Imprints of dark energy models on structural properties of charged gravastars in extended teleparallel gravity

TL;DR

This paper explores how dark energy models affect the structural stability and physical properties of charged gravastars within an extended teleparallel gravity framework, highlighting the prominence of phantom fields.

Contribution

It introduces a novel analysis of gravastar stability under dark energy influences using extended teleparallel gravity with conformal symmetries, including detailed physical parameter effects.

Findings

Phantom fields yield the highest stable gravastar configurations.
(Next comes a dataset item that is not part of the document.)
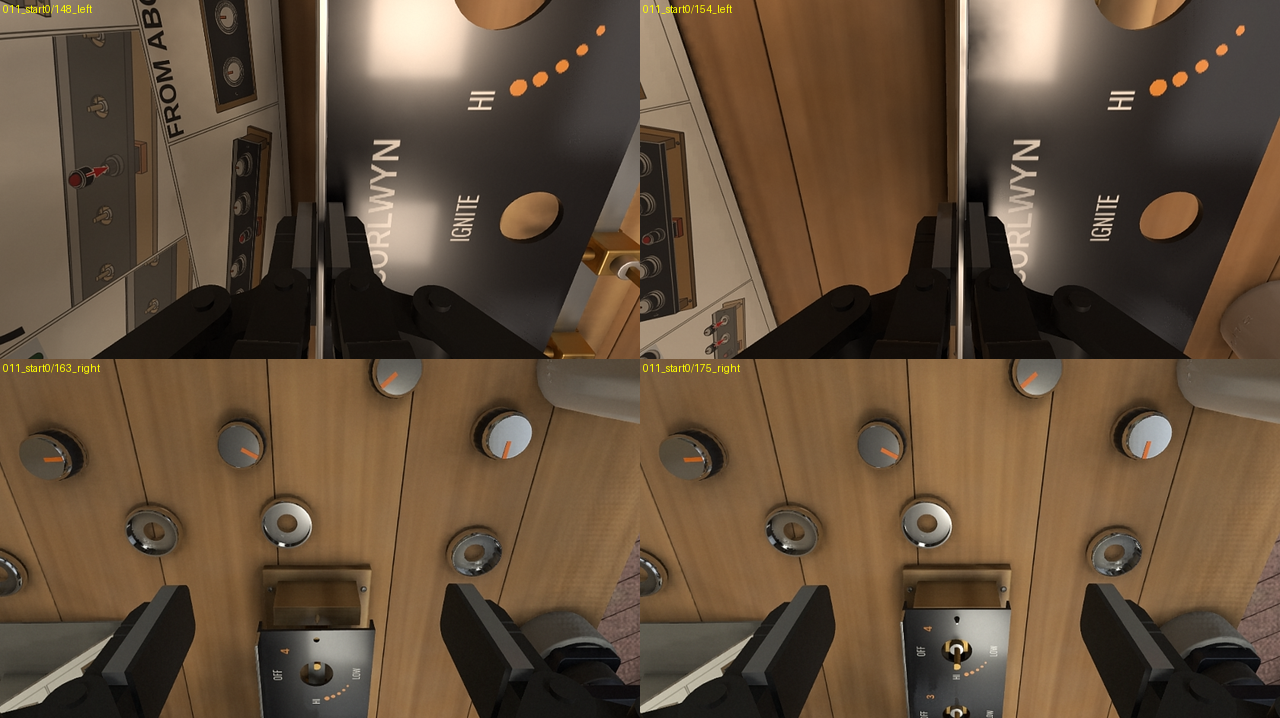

Dark energy models significantly influence gravastar stability and physical properties.

Physical parameters affect length, entropy, and energy of gravastars.

Abstract

A gravastar comprises three distinct sections: the interior zone, the middle shell, and its outer region. By considering a specific extended teleparallel gravity model that incorporates conformal Killing vectors and provides the field equations. We observe that the interior part exhibits a repellent force acting on the shell. This is based on the assumption that pressure is analogous to negative energy density. The middle shell consists of ultrarelativistic plasma and pressure, which is directly proportional to the matter density and counteracts the repellent force exerted by the inner zone. In the outer zone, we compute the precise solution in a vacuum and then connect these spacetimes using junction conditions to investigate stability limits. We aim to investigate the influence of dark energy models on the stable characteristics of gravastar configurations. It is worth noting that the phantom field exhibits the highest stable configurations for all physically viable selections of physical parameters. We additionally investigate the influence of physical parameters on the correct length, entropy, and energy of the gravastar.